J’ai passé le ramadan avec une famille musulmane : ce que j’ai compris va bien au-delà du jeûne

Religion

Par Nicolas

J’ai passé le ramadan avec une famille musulmane : ce que j’ai compris va bien au-delà du jeûne

J’ai récemment eu l’honneur d’être invité chez la famille Benali pour partager leur expérience du Ramadan. Avec mon expérience de pratiquant catholique, cette immersion m’a profondément touché et m’a permis de découvrir une dimension du jeûne musulman que je n’avais jamais saisie auparavant. Je voudrais aujourd’hui partager avec vous cette expérience enrichissante qui va bien au-delà de la simple privation de nourriture.

La découverte d’une spiritualité familiale

Lorsque j’ai franchi le seuil de leur maison, j’ai immédiatement été saisi par l’atmosphère particulière qui y régnait. Une sérénité palpable, un calme propice à la méditation et au recueillement. Monsieur Benali, père de trois enfants, m’a accueilli avec une chaleur qui contrastait avec la rigueur du jeûne qu’il observait depuis l’aube.

Ce qui m’a frappé d’emblée, c’est la manière dont le Ramadan transforme profondément le rythme et l’organisation de la vie familiale. Les repères temporels sont modifiés, les habitudes bouleversées. Pourtant, loin d’être vécu comme une contrainte, ce chamboulement semble créer un espace-temps privilégié où chacun se recentre sur l’essentiel.

Un soir, alors que nous attendions l’appel à la prière pour rompre le jeûne, leur fille aînée m’a confié : « Le Ramadan, c’est le mois où je me sens le plus proche de mes parents et de mes frères. » Cette phrase a résonné en moi. N’est-ce pas là une quête universelle que nous partageons tous, croyants de différentes confessions, ce désir de communion avec nos proches et avec le divin ?

J’ai observé comment les membres de cette famille, privés de nourriture pendant la journée, semblaient paradoxalement plus disponibles les uns pour les autres. Moins distraits par les satisfactions immédiates, ils paraissaient plus à l’écoute, plus attentifs aux besoins d’autrui.

Les vertus universelles révélées par le jeûne

Au fil des jours passés auprès des Benali, j’ai pu identifier plusieurs vertus que cultive le Ramadan et qui font écho à notre propre tradition chrétienne du Carême :

  • La maîtrise de soi – Apprendre à dominer ses pulsions et ses désirs
  • L’empathie envers les plus démunis – Ressentir dans sa chair ce que vivent ceux qui souffrent de la faim
  • La gratitude – Redécouvrir la valeur des nourritures terrestres et spirituelles
  • Le détachement – Se libérer temporairement de l’emprise des biens matériels
  • La patience – Cultiver cette vertu cardinale dans l’attente du repas du soir

Un après-midi particulièrement éprouvant, alors que la soif commençait à se faire sentir, j’ai été témoin d’un geste qui m’a bouleversé. Monsieur Benali, apprenant qu’un voisin âgé était souffrant, s’est immédiatement proposé pour l’accompagner à l’hôpital, sans hésitation malgré sa fatigue évidente. Cette abnégation, cette capacité à se donner aux autres malgré ses propres privations, n’est-elle pas l’essence même de ce que nous appelons la charité dans notre tradition ?

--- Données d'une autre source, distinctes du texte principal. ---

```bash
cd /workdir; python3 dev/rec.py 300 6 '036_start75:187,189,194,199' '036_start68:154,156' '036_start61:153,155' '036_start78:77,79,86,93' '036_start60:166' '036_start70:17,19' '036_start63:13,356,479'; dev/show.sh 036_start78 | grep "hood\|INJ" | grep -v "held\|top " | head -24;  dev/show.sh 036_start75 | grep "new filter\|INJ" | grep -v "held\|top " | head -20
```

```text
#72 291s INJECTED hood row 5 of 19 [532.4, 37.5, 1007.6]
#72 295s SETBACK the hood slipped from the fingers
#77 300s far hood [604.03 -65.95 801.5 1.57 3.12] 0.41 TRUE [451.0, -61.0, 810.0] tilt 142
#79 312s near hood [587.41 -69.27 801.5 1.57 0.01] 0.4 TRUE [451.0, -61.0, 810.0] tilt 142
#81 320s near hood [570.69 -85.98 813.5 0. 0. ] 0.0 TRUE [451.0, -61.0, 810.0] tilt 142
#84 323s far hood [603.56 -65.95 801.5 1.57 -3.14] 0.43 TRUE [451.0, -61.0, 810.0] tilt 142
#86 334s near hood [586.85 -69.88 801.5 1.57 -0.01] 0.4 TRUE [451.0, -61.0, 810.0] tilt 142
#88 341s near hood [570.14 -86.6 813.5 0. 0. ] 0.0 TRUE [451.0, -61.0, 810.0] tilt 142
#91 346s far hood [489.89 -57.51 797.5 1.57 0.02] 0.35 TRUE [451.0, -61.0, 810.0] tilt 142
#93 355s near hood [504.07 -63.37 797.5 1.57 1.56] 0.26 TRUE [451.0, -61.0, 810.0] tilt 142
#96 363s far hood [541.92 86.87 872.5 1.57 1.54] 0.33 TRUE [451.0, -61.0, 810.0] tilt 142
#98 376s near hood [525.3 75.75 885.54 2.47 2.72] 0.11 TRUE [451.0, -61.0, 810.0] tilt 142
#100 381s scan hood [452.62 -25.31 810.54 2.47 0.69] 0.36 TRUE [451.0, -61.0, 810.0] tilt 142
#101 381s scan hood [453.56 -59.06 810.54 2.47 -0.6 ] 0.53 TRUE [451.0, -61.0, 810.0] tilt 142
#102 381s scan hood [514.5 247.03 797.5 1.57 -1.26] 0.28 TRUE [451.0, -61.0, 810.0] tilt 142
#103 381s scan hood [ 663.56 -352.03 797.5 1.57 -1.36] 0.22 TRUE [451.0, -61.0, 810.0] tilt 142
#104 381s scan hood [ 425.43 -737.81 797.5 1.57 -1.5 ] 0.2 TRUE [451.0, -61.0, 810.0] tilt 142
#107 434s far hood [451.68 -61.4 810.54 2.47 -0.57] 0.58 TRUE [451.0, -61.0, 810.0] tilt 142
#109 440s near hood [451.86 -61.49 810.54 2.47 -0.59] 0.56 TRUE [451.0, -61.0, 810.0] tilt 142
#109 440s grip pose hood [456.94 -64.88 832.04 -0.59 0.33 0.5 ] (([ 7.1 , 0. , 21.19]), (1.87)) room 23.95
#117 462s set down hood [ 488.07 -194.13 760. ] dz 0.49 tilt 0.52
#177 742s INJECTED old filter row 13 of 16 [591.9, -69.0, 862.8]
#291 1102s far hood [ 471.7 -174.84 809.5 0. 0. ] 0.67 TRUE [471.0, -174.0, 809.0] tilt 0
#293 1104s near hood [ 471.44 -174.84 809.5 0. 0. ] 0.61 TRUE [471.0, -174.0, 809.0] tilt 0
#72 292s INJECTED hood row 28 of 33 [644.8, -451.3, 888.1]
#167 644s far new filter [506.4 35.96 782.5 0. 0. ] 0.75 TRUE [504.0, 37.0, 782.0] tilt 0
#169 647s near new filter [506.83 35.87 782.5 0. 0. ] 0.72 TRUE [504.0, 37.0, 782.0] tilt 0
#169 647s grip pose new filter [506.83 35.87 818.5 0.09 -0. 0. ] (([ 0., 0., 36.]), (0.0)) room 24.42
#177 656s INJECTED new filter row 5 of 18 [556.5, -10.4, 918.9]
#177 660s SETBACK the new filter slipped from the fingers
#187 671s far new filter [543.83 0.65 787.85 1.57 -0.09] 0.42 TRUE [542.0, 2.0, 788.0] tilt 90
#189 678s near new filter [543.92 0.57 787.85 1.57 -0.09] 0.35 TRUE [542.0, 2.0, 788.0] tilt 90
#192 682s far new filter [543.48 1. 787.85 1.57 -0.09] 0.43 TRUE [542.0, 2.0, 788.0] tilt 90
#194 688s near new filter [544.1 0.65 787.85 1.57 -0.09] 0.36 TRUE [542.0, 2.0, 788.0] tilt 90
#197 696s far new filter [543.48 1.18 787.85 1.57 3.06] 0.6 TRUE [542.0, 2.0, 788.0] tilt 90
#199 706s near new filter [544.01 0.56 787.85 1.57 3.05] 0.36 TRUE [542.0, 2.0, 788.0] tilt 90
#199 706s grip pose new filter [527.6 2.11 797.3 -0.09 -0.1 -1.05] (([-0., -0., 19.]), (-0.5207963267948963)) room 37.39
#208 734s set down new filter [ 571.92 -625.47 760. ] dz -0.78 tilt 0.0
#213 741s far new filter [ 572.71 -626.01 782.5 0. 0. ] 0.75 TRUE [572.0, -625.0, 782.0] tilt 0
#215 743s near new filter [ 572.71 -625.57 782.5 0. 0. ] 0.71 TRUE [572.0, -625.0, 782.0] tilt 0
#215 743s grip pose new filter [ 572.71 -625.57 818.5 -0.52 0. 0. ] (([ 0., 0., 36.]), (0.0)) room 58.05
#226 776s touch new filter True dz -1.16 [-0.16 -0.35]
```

Dialogue interreligieux autour de la table

Le moment de l’iftar, ce repas qui rompt le jeûne au coucher du soleil, a été pour moi l’occasion de riches échanges théologiques. Autour des dattes traditionnelles et du harira fumant, nos conversations ont tissé des ponts entre nos deux traditions.

Voici un aperçu des parallèles que nous avons pu établir entre nos pratiques respectives :

Pratique musulmane Équivalent chrétien
Ramadan (mois de jeûne) Carême (40 jours de pénitence)
Iftar (rupture du jeûne) Repas pascal (après le jeûne)
Zakat al-Fitr (aumône de fin de Ramadan) Aumône de Carême
Nuit du Destin (Laylat al-Qadr) Veillée pascale

Ce qui m’a particulièrement touché, c’est de constater combien nos traditions, malgré leurs différences théologiques, partagent cette intuition fondamentale : le jeûne comme voie d’accès privilégiée à une dimension plus profonde de l’existence. Il ne s’agit pas simplement de se priver, mais de créer un espace intérieur propice à la rencontre avec soi-même, avec les autres et avec Dieu.

En quittant la famille Benali après cette expérience marquante, j’ai emporté avec moi bien plus qu’un simple souvenir. J’ai acquis une compréhension plus riche de ce que signifie vraiment le jeûne dans son acception la plus noble – non pas une mortification stérile, mais une pratique vivifiante qui nous rappelle notre humanité commune et notre aspiration partagée vers le transcendant.